Along with her partner Silvestre Tobar, they have operated the store for 10 years after buying it from Tobar’s brother who himself had owned it a decade prior. When they bought the store, the image of La Virgen came with it, which they said they kept as devout Catholics.

Beyond a sign of faith, Tobar said the decades-old painting of the Virgin discourages people from writing on the store’s walls.

“Things change street by street. Past King and Figueroa to here is where the disaster begins,” Tobar said. He explained shootings are not uncommon in the area and local gangs will mark territory on any wall they can.

The store that Juan manages has three different paintings of the Virgin outside the store. Leaning outside the plastic shield that encloses the register and protects from potential assault, Juan said the paintings are an additional precaution against unwanted graffiti. Police will show up to a business if it has graffiti associated with gangs and will fine owners who fail to cover up the markings, according to Juan.

Juan recounted she once saw a man writing on the market’s wall and shouted at him, “Why don’t you pull down your pants and write on your behind?”

She realized the man wasn’t alone when more of his friends in a van told her to mind her own business because she didn’t know who she was messing with, according to Juan.

People will write around the Virgin, but not on the paintings due to the respect Latinos hold for her, Juan said.

“The Virgin is everyone’s mother,” said Juan Martinez who manages La Mas # 2 butcher shop. “With Latinos there is more respect for the mother than the father and that’s why there’s more respect for her.”

According to a 2011 report by the Pew Research Center titled “Mapping the Latino Population, By State, County and City,” the Los Angeles-Long Beach metropolitan area holds the largest concentration of Latino populations in the nation.

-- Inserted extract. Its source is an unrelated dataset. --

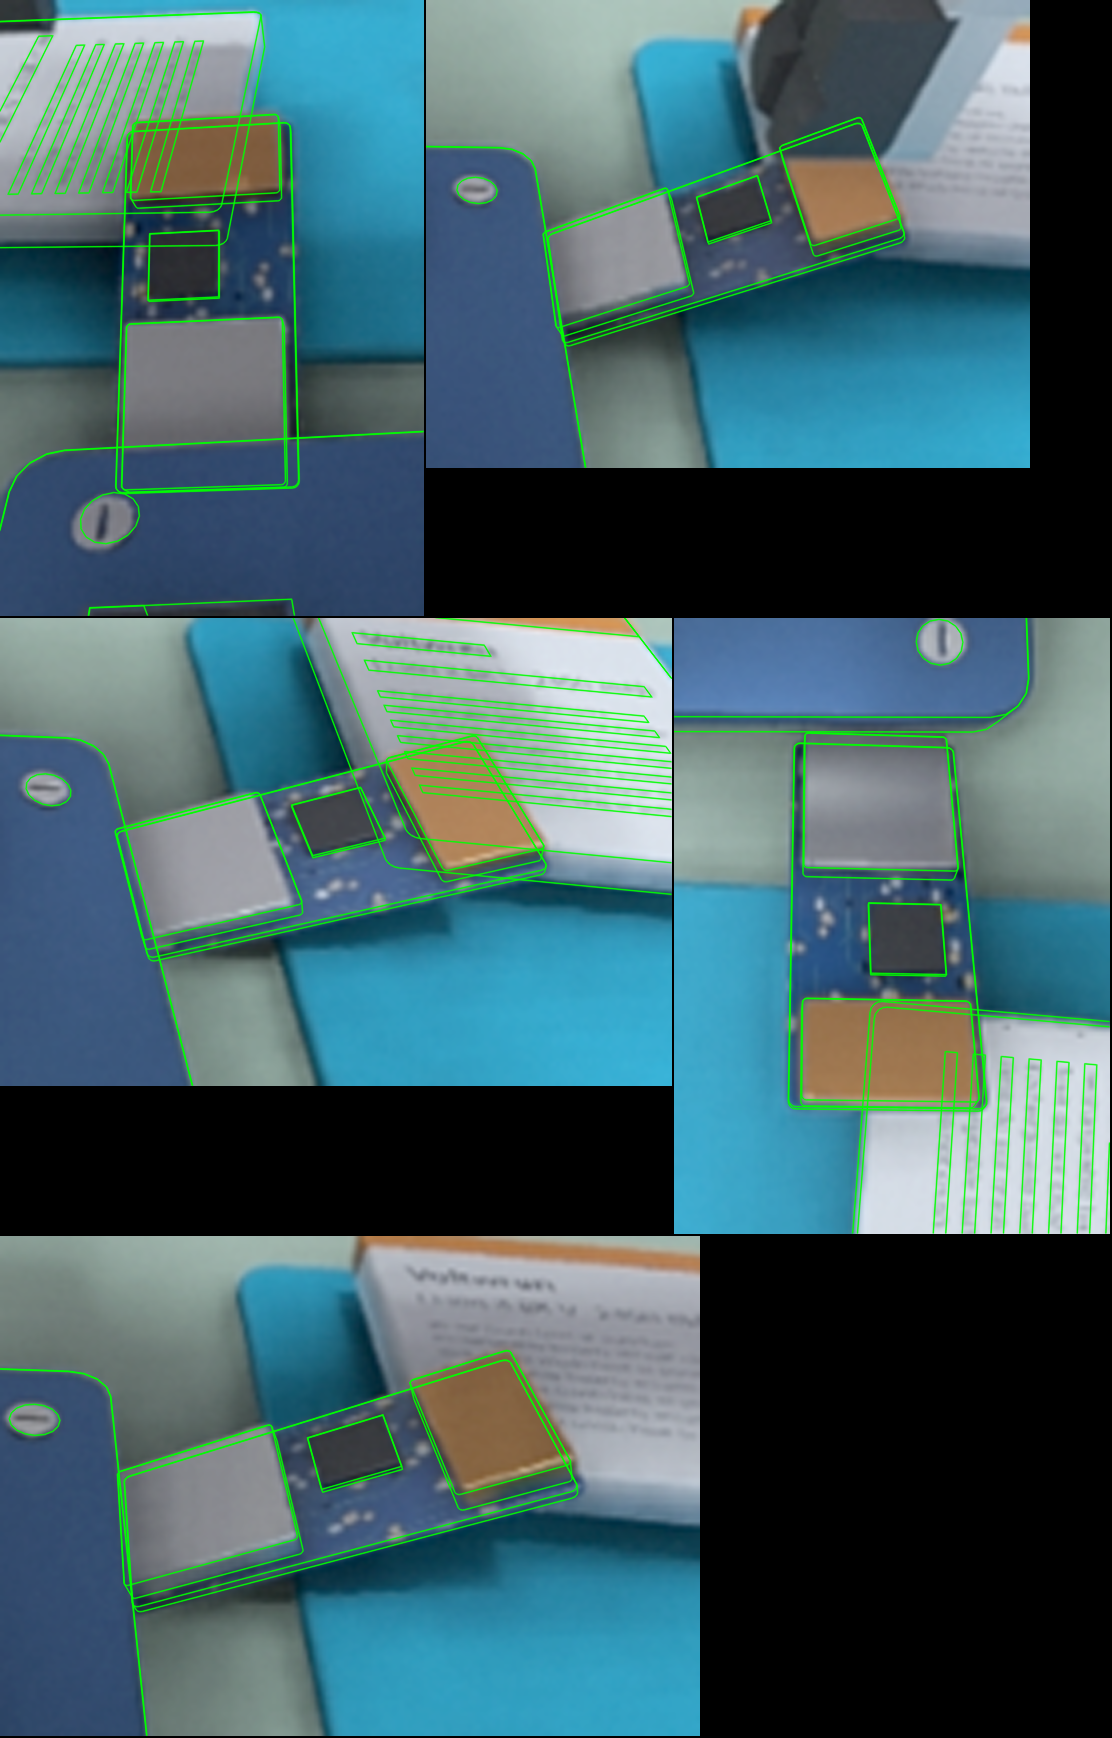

The largest group of Latinos in this metropolitan area is Mexican (78 percent), followed by Salvadoran (8 percent) and Guatemalan (5 percent).

In addition, a 2012 report titled “The Latino Church Next” by the USC Center for Religion and Civic Culture cited 3.3. million Latino Catholics is Los Angeles County.

Those working the stores reference their faith for their reverence to the Virgin of Guadalupe, but not all who take an affinity to her are religious.

Lizeth Gutierrez currently conducts research at Macalester College in Minnesota and worked on the collaborative project “La Cholita de Guadalupe” while earning her graduate degree at Washington State University.

For younger generations of Chicanas, Gutierrez said, the Virgin of Guadalupe has been a site to celebrate culture and simultaneously resist traditional ideas about women’s sexuality.

Originally from East Los Angeles, Gutierrez said she grew up in a conservative Catholic household where being a woman carried shame.

“I had a lot of verguenza growing up because women were not supposed to do that,” said Gutierrez explaining that she often found herself at odds as she tried to reconcile her upbringing and her desire to express and engage in her sexuality as a woman. “She is a symbol of grace and purity,” Gutierrez said. “La Virgen was a big part of how I understood myself as a woman and what I aspired to be.”

In their written and painted piece, Gutierrez and her colleagues use the chola and the Virgin as two embodiments of femininity in Chicano culture in order to forge a new identity, according to Gutierrez.

“Cholas challenge conceptions of femininity,” Gutierrez explained. “They wear toughness on their bodies with their earrings and the makeup they wear.”

Gutierrez said that as a Chicana, the Virgin and Catholicism have made part of her lived experience and similarly how some other Chicanos have come to view the world.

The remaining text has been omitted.